私は青筋を立てたまんまのロアン様と五回踊り、ベッタリ張り付かれ、メチャクチャ疲れた。
確かにロアン様はイケメン。ダンスはまるで夢のよう。しかし、体力の限界ってものがあってですね……
久しぶりに私の顔を見て驚いた様子の友人たちと話をしたかったし、目をまんまるにしている遠縁の人たちに説明もしたかったけど、そんな余裕はなかった。
「ローズ。君と初めて踊る日に、あんな不愉快な話を聞かされてとても残念だ。まるで俺がお前を待ち伏せしてたみたいじゃないか」
そう言われると……偶然にしてはよく出来すぎた話ですよね……今、ちょっとそんな気がしてきました。もしかして、本当に待ち伏せしていたのでは? そんなことないよね?
「気を取り直して。踊ろう。婚約者同士なのだから、遠慮はいらないよね」
どこでもここでも、遠慮は大事ですよ! ロアン様! ちょっと! みんな見てるじゃない。止め、止めー。
「さ、飲み物だ。次の曲が始まったら、もう一曲。ふふふ」
流れに逆らいたいと、家出まで敢行したのに、自分の都合ではなく、他人の希望に流されている気がする。気のせい?
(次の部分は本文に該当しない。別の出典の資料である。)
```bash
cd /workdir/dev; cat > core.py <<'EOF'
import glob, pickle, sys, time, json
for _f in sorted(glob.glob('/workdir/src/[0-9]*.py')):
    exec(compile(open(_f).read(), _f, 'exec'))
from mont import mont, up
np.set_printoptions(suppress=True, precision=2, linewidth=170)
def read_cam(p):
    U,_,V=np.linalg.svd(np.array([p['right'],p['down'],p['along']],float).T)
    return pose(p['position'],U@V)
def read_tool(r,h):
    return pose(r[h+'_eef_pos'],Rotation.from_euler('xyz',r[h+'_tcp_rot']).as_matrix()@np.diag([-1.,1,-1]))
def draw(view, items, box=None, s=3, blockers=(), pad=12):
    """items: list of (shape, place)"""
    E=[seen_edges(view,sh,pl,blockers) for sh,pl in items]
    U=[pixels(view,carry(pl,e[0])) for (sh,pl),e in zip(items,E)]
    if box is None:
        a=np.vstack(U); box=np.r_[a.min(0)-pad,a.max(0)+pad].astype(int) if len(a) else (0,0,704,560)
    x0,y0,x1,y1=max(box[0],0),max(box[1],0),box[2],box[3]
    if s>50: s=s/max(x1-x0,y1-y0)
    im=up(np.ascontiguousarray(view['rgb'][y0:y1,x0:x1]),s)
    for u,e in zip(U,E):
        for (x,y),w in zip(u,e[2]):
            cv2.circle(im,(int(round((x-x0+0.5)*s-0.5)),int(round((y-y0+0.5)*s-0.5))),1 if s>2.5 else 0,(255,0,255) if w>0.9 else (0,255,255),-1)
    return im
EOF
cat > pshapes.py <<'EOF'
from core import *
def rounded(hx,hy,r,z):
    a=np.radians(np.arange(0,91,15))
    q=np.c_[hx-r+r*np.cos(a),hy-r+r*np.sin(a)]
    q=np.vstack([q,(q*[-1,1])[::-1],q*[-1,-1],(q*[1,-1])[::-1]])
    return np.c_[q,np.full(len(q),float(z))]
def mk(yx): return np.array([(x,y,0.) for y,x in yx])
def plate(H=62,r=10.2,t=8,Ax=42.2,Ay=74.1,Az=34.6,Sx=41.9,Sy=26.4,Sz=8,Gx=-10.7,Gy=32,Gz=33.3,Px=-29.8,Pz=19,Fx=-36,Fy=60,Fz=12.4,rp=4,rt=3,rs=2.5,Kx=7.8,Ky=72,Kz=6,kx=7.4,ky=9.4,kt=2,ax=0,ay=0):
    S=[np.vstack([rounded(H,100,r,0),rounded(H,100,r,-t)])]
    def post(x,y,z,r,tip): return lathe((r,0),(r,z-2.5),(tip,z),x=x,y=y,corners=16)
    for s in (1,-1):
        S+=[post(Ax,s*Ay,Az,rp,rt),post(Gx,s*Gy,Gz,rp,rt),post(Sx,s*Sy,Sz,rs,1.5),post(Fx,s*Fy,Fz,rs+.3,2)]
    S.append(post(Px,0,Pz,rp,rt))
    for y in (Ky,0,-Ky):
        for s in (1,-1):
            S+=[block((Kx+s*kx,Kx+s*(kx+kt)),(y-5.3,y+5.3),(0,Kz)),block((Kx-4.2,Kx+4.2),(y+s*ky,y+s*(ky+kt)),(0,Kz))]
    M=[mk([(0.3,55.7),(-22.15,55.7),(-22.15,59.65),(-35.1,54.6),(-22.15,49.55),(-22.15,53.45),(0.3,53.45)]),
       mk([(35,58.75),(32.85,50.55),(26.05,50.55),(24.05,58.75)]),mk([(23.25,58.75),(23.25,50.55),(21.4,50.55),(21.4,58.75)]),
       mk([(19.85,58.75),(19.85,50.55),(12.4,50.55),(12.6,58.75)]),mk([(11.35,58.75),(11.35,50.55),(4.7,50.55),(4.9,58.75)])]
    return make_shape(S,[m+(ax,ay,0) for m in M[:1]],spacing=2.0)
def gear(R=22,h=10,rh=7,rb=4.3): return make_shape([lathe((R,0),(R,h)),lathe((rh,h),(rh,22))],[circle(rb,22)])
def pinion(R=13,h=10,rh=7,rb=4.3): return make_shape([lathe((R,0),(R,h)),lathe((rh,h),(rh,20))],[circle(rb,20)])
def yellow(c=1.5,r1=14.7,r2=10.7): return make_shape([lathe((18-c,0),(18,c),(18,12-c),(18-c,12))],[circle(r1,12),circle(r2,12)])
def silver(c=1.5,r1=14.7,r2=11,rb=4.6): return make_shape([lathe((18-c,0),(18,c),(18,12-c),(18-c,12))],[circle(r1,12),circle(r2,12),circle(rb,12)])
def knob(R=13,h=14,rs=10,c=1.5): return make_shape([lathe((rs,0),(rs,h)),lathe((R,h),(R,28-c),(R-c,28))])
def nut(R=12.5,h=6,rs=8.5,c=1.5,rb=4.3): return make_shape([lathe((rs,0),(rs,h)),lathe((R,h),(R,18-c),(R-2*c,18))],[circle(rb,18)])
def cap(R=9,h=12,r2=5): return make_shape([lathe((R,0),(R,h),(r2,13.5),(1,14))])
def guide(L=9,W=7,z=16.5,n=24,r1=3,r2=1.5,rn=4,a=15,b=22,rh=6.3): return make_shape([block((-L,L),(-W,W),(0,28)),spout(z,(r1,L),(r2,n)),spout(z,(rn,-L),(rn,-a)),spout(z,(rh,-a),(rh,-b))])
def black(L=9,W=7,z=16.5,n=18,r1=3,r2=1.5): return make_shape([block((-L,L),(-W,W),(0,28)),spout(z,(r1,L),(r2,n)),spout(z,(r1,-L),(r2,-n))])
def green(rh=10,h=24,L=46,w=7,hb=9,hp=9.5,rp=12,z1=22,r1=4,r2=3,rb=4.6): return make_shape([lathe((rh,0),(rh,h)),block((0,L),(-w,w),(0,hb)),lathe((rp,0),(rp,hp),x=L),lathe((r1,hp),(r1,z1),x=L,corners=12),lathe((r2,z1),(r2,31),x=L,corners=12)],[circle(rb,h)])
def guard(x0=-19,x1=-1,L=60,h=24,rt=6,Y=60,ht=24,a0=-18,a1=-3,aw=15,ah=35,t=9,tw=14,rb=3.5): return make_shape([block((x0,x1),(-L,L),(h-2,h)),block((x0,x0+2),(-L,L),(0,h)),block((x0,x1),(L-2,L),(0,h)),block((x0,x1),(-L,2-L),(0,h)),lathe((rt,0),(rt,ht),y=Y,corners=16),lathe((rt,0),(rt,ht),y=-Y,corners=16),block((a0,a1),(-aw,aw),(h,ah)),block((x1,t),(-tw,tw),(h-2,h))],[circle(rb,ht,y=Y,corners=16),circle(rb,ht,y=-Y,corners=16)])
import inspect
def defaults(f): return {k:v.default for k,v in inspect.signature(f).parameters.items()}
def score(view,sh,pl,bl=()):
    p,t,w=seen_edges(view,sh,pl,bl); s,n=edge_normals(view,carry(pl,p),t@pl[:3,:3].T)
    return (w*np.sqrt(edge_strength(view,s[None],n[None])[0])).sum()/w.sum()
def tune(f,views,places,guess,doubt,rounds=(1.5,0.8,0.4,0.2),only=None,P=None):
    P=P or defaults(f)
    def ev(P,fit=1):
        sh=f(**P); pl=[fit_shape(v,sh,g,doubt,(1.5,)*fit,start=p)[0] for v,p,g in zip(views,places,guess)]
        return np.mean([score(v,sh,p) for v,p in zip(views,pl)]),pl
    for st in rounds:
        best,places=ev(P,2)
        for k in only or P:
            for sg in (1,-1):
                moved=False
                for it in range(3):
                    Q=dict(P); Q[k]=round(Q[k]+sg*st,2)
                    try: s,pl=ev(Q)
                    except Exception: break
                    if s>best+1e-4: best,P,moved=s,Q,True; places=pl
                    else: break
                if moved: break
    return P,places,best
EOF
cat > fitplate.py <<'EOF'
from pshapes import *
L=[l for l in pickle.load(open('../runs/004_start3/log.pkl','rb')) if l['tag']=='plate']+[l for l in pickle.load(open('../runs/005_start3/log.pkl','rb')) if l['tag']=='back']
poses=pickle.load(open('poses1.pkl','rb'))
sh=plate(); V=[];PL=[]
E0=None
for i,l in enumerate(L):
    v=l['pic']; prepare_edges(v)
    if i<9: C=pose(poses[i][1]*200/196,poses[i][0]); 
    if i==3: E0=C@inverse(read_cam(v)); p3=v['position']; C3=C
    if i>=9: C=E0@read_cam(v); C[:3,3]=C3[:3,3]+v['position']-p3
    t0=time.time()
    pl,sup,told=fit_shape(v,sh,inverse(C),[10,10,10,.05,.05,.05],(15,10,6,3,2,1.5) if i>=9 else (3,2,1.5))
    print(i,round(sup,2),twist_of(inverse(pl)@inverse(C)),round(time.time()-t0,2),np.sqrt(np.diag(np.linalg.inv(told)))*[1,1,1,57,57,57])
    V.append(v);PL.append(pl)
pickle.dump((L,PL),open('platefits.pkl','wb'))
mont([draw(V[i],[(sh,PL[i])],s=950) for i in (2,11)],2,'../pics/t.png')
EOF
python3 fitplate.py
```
パーティーの間中、ジェロームは、私と接触を計りたいらしく、そばに寄ろうとするが、ロアン様と忠実な使用人たちがそれを阻んだ。
「さらわれるだろう」
ジェロームは意外に危険な人物だった。認識していなかった。
「こんなパーティ会場で、あんなことを言い出すとは。伯爵家が怖くないのだな」
いい度胸だ、と続くのかと思ったが、違っていた。
「アホだ」
パーティーは終了し、私はロアン様と伯爵家の別邸に戻ったが、別邸は物々しい雰囲気に包まれていた。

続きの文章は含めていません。